Nachfolgende Mitteilung hatten wir heute früh per email erhalten:

Nun ist klar, wie sich die Röm.-Kath. Kirche in Deutschland der DatenschutzGrundVerOrdnung angenähert hat. Nur so weit, dass dieser keine Probleme auf europäischer Ebene drohen (können). Ganz koscher ist das nicht, und wir bedauern alle Mißbrauchsopfer, sowie anderweitig durch diese Institution geschädigten Staatsbürger:innen. Gleichzeitig bedanken wir uns bei allen kath.

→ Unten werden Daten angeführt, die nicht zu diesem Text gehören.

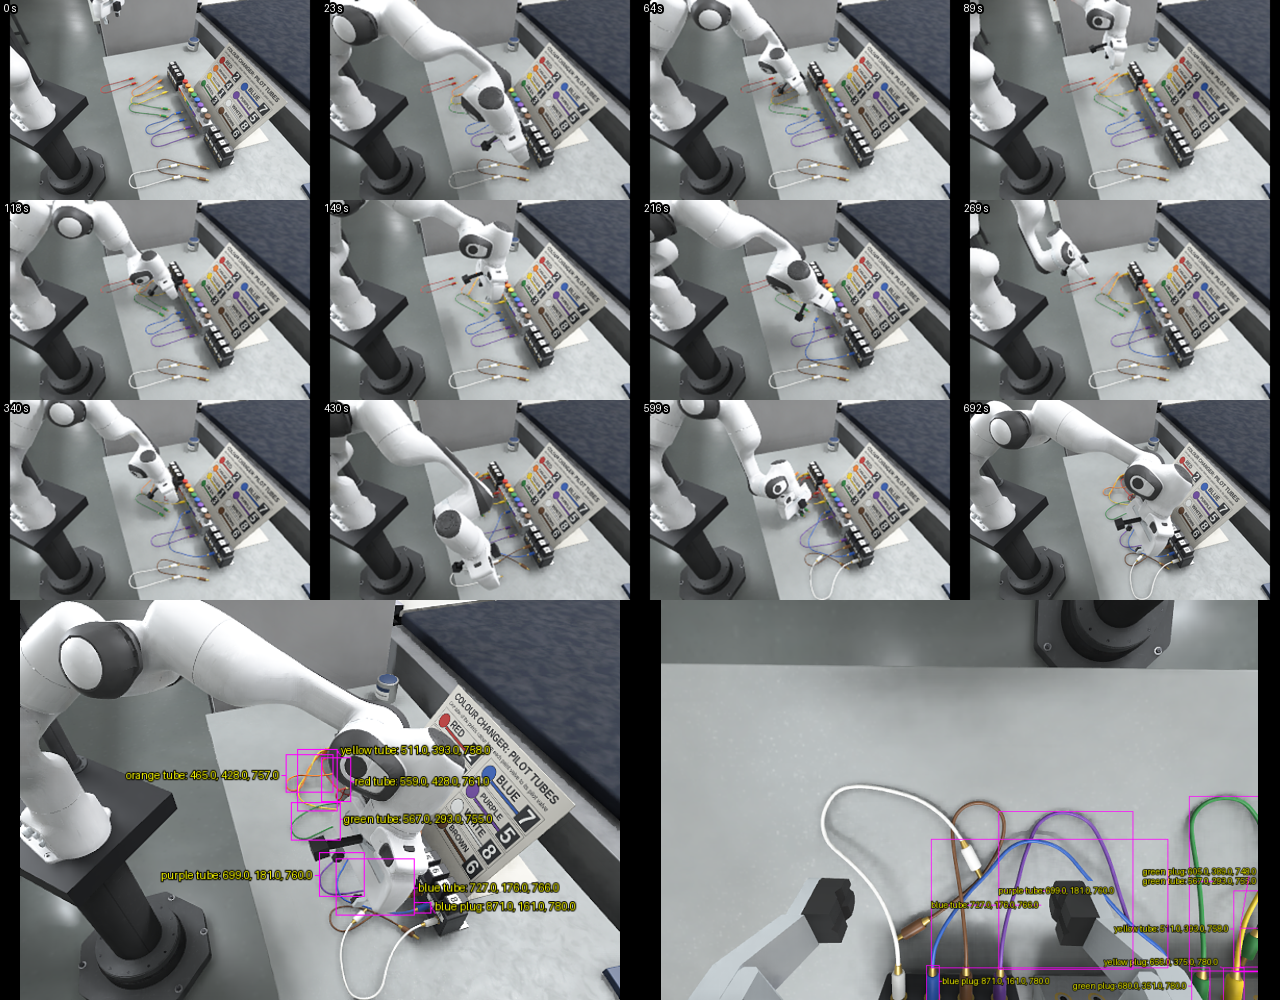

Geistlichen, welche ein solches „Trauerspiel“ nicht mitmachen, und trotzdem durch Auskünfte hilfsbereit sind. Somit sind unsere Recherchen zwar etwas umfangreicher, aber letztlich doch Ziel führend. Den sog. „Beifang erhalten auf diese Weise Stellen welche diese Informationen noch besser nutzen können wie wir.

Auf diese Weise kann man die faulen Äpfel im Korb eingrenzen, und diese faulen Äpfel etwas genauer  einer Langzeitanalyse unterziehen, sowie auf mögliche Reisen ins Ausland etc. begleiten lassen. Nein, nicht als Druckmittel. Aber manche dieser fragwürdigen Geistlichen scheinen im Ausland Dinge „verlieren“ zu wollen, die schliesslich auch gegen die hier besuchten Staaten gerichtet ist/ sein könnten. So besuchten in der Vergangenheit manche kath. Geistliche just vor dortigen Wahlen bestimmte Länder, und es war nicht auszuschliessen, dass hier „von außen Einfluß auf den Ausgang dieser Wahlen hätte genommen werden“ sollen. Auch neben den üblichen Grundstückserwerbungen als „privat“ getarnte Erwerbe solcher Art waren unseren Informationen zufolge bereits öfter angedacht.

Kleiner Tipp: Wenn Sie schon Beichten müssen – unseren Informationen zufolge ist dies bestimmten Beamt:innen und Amtsträger:innen in Deutschland eher nicht gestattet – wählen Sie den Priester bei dem Sie dies tun sehr genau.